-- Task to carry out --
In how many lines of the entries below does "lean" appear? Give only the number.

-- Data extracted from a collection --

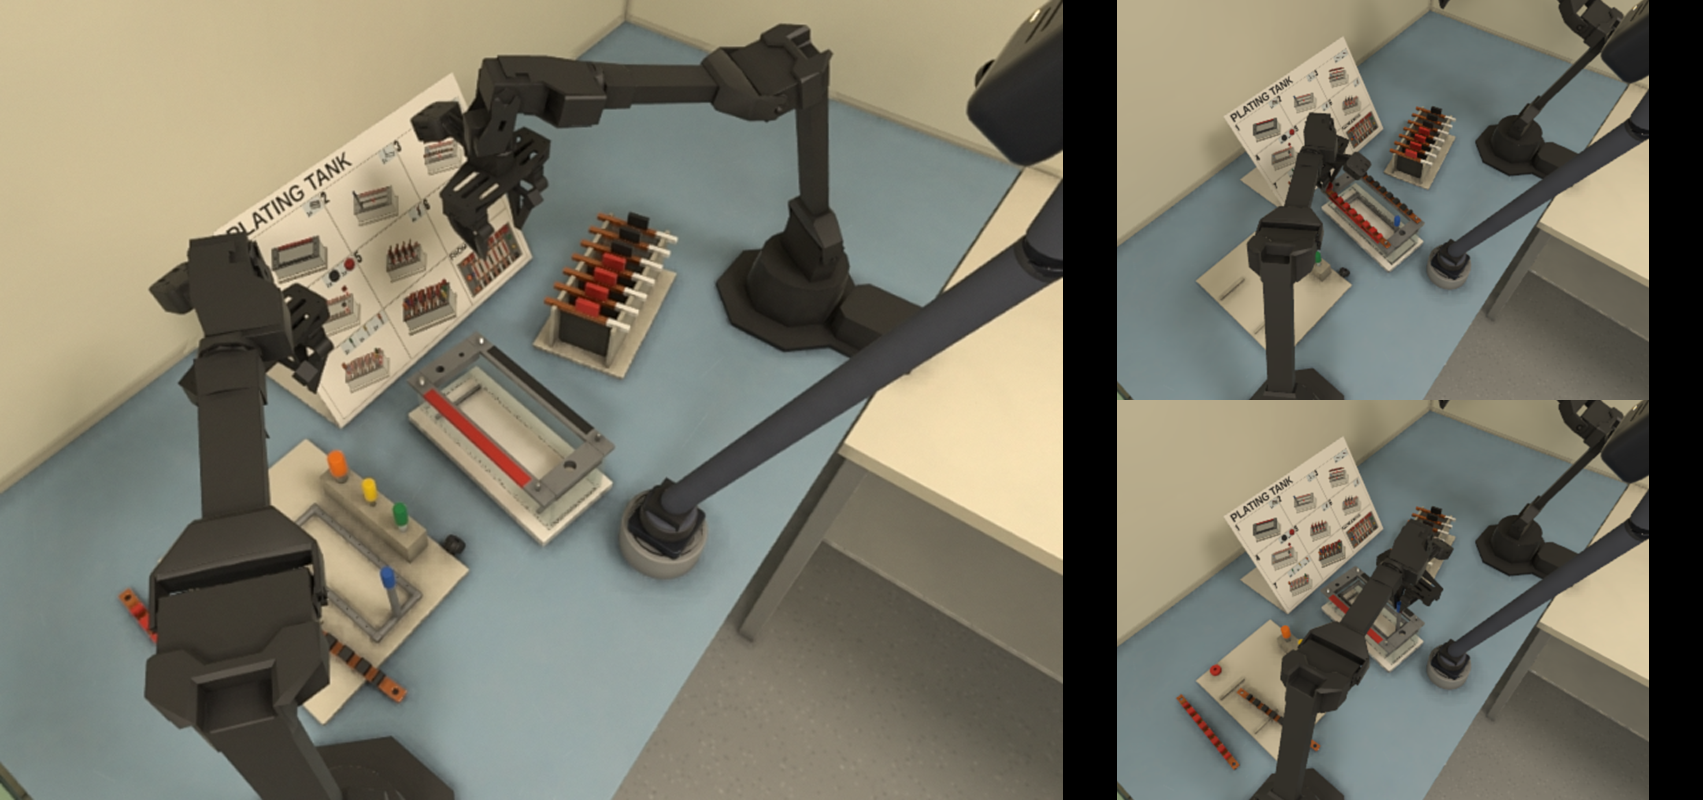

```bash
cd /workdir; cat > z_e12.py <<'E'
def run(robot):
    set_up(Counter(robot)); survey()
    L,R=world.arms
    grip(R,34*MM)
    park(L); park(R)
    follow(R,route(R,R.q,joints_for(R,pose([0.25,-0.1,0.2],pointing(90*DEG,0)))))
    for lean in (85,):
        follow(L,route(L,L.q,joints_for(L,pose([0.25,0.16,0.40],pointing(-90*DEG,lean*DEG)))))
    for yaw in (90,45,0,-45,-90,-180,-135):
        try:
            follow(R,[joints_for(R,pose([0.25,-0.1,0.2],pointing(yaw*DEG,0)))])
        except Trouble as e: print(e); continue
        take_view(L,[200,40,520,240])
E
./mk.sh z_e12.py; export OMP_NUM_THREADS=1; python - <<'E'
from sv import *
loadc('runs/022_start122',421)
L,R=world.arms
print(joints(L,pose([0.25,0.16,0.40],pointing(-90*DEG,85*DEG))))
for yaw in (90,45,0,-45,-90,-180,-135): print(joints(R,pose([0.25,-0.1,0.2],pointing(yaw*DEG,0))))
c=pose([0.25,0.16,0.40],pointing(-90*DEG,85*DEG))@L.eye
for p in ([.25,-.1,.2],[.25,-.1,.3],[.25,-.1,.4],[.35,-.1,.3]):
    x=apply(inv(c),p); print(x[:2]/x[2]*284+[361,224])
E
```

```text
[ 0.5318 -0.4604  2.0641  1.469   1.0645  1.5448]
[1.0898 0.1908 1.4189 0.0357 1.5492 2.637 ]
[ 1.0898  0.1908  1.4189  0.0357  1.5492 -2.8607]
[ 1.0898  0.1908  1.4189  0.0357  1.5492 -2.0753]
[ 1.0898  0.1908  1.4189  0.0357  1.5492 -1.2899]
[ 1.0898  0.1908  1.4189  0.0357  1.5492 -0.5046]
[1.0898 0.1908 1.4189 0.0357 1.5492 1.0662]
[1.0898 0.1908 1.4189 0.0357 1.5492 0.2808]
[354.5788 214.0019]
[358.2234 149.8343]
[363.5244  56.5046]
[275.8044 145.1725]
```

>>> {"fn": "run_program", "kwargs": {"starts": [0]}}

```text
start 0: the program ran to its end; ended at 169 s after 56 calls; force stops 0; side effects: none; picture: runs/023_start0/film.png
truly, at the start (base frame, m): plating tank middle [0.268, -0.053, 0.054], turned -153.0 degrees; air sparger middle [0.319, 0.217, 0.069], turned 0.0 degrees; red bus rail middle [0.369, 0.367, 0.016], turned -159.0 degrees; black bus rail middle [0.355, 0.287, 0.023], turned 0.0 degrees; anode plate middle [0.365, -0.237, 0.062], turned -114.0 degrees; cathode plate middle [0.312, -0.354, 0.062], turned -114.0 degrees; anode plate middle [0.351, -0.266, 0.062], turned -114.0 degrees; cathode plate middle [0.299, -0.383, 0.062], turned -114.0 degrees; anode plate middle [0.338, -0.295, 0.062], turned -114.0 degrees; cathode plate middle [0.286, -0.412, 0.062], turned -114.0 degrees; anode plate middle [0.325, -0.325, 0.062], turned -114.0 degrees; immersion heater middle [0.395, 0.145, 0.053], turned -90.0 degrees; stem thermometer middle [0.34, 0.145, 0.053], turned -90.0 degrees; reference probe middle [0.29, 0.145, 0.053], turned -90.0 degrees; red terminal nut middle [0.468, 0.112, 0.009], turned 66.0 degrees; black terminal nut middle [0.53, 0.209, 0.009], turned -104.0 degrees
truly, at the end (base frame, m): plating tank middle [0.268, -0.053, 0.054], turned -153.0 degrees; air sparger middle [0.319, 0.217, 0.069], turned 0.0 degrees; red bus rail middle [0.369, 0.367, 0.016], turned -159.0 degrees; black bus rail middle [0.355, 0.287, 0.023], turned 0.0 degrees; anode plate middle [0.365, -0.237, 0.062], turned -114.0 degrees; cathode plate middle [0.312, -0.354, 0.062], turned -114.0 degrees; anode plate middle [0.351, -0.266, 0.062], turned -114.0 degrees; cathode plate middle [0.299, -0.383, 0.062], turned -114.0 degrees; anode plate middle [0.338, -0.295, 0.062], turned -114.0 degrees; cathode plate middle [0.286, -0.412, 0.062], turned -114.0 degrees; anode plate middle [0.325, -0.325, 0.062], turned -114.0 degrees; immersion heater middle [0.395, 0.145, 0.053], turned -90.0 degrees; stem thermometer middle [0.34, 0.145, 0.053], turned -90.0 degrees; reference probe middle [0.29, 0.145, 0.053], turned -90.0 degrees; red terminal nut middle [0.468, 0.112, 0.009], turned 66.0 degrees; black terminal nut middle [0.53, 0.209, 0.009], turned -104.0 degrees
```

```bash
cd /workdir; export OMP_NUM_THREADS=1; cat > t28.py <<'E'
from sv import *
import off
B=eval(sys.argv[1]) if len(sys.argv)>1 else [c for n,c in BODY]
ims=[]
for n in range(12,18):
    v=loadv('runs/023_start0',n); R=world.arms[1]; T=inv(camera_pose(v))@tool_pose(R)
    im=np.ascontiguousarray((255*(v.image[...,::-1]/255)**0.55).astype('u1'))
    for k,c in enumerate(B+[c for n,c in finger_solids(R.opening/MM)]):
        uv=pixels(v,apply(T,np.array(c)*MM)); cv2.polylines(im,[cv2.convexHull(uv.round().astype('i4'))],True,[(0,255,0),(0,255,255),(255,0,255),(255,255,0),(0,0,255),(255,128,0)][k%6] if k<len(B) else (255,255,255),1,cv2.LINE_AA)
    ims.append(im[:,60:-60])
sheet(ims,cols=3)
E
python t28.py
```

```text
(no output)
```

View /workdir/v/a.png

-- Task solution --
2